Ale po pewnym czasie to wszystko znika jak bańka mydlana. Nie odpisuje na nasze SMS , nie ma ochoty na wspólne wypady na miasto , tłumacząc się brakiem czasu . Okazuje się ,że nasza najlepsza dotychczas przyjaciółka ma przed nami tajemnice...
Podobno co się musi skończyć by drugie mogło się zacząć ... ale nie jeśli w grę wchodzą uczucia .

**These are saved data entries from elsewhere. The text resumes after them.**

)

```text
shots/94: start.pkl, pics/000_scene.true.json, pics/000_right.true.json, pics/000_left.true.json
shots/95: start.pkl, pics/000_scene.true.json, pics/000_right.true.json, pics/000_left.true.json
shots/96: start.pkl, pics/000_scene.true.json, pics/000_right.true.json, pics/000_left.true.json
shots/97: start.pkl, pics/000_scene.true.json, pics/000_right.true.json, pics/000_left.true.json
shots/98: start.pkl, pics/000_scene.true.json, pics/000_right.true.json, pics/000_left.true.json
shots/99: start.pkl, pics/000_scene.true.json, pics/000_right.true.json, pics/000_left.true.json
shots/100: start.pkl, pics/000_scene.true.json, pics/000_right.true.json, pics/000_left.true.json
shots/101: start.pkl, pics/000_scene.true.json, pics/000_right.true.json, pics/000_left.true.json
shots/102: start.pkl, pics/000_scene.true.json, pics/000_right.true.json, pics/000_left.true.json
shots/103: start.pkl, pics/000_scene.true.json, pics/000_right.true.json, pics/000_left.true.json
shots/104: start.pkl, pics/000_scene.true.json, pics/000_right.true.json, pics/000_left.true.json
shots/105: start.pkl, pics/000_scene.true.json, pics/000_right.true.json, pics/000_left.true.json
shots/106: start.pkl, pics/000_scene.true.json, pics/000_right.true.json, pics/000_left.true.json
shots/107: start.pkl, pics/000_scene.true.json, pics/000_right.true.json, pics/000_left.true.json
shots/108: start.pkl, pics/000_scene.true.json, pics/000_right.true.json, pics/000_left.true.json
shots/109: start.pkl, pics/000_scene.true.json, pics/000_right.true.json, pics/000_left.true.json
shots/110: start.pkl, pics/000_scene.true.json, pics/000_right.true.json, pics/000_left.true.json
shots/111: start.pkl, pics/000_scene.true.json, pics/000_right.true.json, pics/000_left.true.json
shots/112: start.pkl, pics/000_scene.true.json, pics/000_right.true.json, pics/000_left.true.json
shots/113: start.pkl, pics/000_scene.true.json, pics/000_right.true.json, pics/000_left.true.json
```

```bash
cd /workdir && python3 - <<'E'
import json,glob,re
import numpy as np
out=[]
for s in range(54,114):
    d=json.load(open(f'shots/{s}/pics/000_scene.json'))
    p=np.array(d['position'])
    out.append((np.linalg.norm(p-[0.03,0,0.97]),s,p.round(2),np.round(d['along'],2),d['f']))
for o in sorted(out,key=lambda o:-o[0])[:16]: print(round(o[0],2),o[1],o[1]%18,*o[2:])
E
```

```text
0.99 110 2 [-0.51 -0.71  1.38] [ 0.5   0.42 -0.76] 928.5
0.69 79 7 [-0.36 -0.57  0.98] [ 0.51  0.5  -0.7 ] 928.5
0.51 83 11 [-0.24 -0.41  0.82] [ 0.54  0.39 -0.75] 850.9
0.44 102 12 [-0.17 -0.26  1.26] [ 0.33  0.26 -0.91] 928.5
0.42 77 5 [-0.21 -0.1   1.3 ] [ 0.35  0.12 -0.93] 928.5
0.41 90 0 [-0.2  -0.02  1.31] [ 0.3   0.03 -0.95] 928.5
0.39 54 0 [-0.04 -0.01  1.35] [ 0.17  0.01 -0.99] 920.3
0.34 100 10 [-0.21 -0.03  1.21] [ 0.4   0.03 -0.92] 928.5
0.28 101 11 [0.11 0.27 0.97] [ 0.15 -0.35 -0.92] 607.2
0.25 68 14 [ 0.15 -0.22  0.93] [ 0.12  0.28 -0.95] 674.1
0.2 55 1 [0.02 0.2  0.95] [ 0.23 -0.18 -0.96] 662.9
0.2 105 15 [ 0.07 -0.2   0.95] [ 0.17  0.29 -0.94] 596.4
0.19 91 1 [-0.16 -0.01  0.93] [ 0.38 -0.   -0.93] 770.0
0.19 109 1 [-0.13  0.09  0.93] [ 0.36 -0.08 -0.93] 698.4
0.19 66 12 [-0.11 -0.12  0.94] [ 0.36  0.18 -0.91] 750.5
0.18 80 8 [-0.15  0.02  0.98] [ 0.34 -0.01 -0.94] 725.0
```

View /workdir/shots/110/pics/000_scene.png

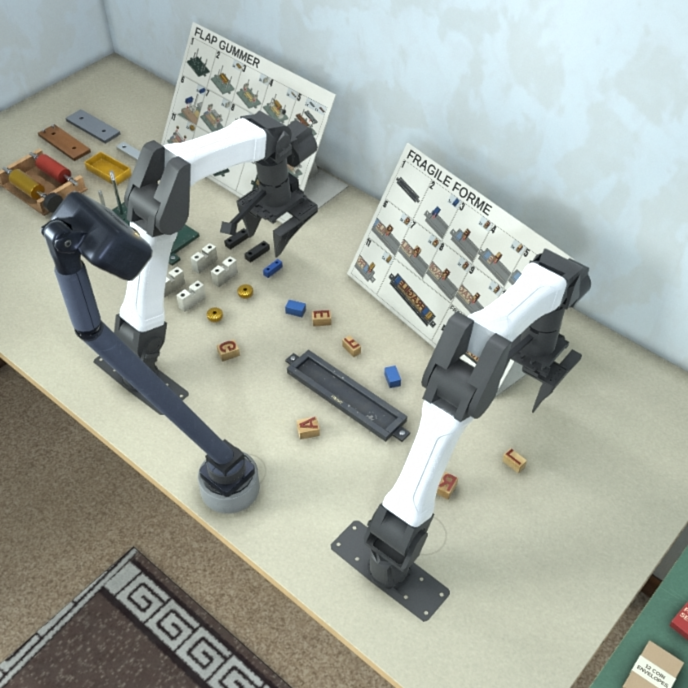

Jeśli zależy nam na danej osobie powinniśmy zawalczyć , przecież nie da się od tak wymazać z pamięci tylu wspomnieć które nas tak łączyły jakieś 2 lata temu . Moim zdaniem warto przewrócić cały świat do góry nogami , zawalczyć przecież może się udać ! może być jak dawnej !
Czasem jeden zwykły spacer , szczera rozmowa może zdziałać naprawdę cuda !
A ty pamiętasz swoją przyjaciółkę czy też przyjaciela z czasów przedszkolnych ? :)
Pamiętam swoich pierwszych przyjaciół, ale nie są oni nimi do tej pory. Dziecięce przyjaźnie mało kiedy przeżywają próbę czasu. Z wiekiem dopiero kształtujemy osobowość i okazuje się, że jesteśmy kimś innym niż wcześniej oraz oczekujemy czegoś innego od przyjaźni :)
OdpowiedzUsuńPozdrawiam :*
http://dramabeautyy.blogspot.com
Przyjaźń zawsze zostanie bo zwyczajnie jest prawdziwa :)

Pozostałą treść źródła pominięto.